Madèriché le regarda étrangement mais ne fit aucun commentaire, il reprit donc la parole :
— Et comment les pirates agissent-ils avec les mirovans ?
La native de l’archipel émit quelques claquements de langues, signe de perplexité chez les insulaires.
— Ils parlent ensemble, ils plaisantent, dit-elle avant de faire signe à sa consœur de continuer les vérifications sans elle un instant, ce n’est pas vraiment bizarre ici. Comme on impose une trêve à tout le monde sur Ja, les marins ne savent pas trop quoi faire et comme ils sont tous des étrangers, ils se sentent plus proche les uns des autres. Mais le capitaine pirate est quand même très fort pour être ami avec tout le monde.
Alors que le danseur allait répliquer, Madèriché fit rouler ses yeux et désigna quelque chose dans le dos du danseur d’un geste du menton. Marco put voir en se retournant le capitaine pirate et ses acolytes, derrière un rang de membre du clan du haut lac qui s’étaient mis entre lui et les pirates sans en avoir l’air. Le capitaine flibustier trainait aussi avec lui plusieurs membres de la tribu de la trinité.

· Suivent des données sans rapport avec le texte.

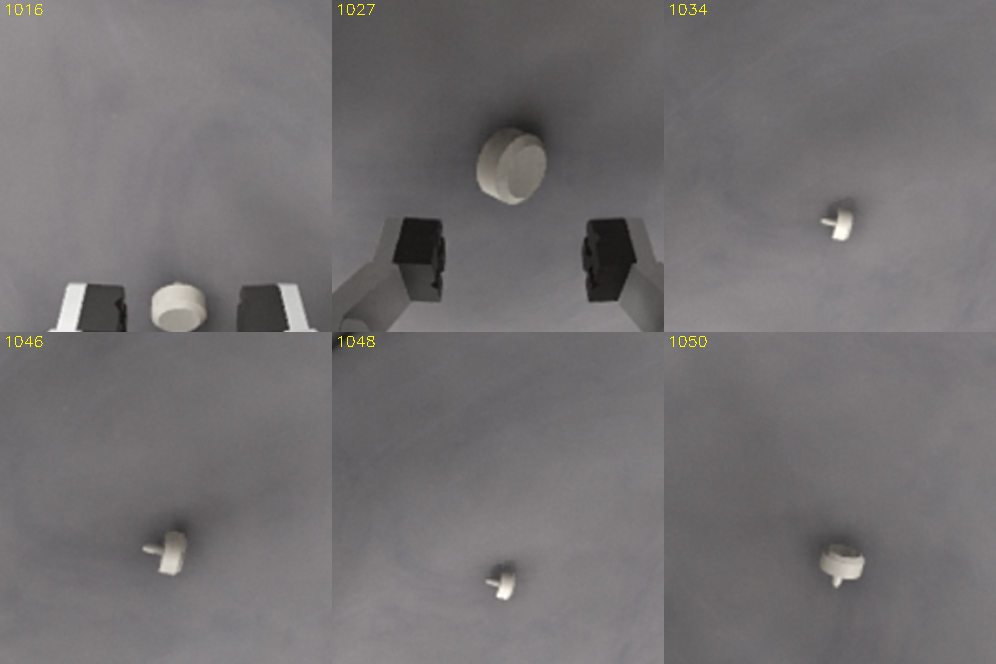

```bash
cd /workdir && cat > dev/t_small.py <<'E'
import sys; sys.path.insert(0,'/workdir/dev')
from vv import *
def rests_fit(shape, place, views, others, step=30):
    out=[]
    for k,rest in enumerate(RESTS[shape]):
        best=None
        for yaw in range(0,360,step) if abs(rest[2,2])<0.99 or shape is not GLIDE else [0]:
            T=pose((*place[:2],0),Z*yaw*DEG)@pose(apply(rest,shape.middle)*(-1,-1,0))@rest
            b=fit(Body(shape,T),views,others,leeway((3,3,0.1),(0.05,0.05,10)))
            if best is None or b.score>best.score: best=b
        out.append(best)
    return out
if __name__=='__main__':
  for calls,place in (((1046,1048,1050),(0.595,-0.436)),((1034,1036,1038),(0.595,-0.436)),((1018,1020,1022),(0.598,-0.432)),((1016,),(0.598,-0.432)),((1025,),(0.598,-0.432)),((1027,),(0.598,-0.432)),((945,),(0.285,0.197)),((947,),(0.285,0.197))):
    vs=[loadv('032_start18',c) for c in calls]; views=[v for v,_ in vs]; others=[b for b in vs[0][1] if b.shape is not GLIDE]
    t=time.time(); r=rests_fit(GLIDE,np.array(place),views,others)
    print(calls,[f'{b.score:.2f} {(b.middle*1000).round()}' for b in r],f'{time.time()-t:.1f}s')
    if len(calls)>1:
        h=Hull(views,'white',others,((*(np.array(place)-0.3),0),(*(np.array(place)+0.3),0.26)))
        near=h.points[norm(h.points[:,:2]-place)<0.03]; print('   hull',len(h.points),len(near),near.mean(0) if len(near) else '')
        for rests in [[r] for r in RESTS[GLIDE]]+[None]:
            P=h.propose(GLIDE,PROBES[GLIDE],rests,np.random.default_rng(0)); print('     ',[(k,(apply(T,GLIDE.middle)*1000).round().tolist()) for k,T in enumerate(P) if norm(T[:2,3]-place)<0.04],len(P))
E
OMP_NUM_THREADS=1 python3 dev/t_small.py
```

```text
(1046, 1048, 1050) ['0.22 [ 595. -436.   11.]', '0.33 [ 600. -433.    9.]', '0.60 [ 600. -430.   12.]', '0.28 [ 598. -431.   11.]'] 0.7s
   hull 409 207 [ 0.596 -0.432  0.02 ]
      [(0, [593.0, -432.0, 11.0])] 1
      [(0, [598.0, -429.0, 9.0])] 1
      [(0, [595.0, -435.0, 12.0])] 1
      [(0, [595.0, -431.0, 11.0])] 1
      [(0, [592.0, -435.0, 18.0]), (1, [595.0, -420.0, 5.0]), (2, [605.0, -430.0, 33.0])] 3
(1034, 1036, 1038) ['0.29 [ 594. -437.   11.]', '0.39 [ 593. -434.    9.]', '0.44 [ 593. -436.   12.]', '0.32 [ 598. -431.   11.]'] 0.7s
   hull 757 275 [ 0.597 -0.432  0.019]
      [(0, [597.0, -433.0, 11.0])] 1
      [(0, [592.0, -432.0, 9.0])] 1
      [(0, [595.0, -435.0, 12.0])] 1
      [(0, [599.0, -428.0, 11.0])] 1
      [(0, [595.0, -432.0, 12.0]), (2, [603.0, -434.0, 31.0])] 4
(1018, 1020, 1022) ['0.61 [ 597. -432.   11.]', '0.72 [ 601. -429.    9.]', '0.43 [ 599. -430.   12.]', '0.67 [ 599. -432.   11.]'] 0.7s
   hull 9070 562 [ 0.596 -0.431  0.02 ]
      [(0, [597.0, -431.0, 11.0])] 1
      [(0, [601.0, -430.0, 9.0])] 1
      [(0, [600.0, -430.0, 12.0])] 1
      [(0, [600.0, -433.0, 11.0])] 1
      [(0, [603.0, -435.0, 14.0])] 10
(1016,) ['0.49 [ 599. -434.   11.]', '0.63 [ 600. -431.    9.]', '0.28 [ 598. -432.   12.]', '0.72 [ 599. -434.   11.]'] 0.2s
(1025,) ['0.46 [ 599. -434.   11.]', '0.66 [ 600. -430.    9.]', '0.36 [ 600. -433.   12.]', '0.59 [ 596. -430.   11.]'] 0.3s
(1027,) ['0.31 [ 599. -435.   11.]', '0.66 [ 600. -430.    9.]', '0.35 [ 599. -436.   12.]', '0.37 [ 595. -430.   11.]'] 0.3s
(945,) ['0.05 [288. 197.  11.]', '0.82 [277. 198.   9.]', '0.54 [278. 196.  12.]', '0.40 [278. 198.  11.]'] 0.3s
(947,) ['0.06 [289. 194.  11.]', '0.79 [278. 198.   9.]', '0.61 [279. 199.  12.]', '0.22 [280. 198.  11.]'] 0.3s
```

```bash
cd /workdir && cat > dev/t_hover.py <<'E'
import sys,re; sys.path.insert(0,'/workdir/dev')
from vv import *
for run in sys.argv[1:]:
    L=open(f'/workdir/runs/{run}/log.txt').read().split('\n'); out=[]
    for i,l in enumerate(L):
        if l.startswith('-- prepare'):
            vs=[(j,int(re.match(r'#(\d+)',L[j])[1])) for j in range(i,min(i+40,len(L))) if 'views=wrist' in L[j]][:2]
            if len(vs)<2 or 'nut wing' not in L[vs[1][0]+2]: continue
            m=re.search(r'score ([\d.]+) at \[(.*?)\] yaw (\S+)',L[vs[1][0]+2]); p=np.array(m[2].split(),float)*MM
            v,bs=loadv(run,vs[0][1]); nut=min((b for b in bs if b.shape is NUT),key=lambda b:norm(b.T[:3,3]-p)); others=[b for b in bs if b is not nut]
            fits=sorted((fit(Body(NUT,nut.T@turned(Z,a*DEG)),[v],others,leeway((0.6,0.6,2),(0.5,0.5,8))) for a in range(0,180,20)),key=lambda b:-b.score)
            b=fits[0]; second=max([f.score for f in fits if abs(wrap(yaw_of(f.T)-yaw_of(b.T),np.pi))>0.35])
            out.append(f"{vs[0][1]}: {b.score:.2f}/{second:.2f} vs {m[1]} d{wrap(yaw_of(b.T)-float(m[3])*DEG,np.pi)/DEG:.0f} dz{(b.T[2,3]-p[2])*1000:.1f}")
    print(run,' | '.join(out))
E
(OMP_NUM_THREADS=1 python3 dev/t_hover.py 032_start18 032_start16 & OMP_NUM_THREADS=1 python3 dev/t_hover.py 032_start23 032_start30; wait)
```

— Bien le bonjour danseur ! lança le Morse tout sourire, j’aimerais discuter avec toi et la demoiselle, ta « maitresse » apparemment...
Marco se frotta la nuque en signe de nervosité et réfléchit rapidement :
— J’ai quelques détails à régler avant cela. Ma maitresse n’est pas très encline à vous voir pour l’instant. Ceux qui vous accompagnent sont les grands organisateurs de cette fête, n’est-ce pas ? Merci à vous, cela promet d’être divertissant…
Le capitaine pirate rit d’une voix rauque et lorsqu’il reprit la parole, les mots restèrent un moment coincés dans sa gorge, le temps qu’il tousse :
— Ce sera divertissant ça c’est sûr ! Tu as jusqu’au combat de gros, dans trois jours pour venir discuter. Que sa grâce de l’ouest, ta petite protégée et ses bulles daignent faire un effort pour qu’on puisse mettre à plat toutes nos querelles anciennes. La clef est le verbe, j’accepterais vos excuses pour le vol de mon navire si vous me le demandez gentiment.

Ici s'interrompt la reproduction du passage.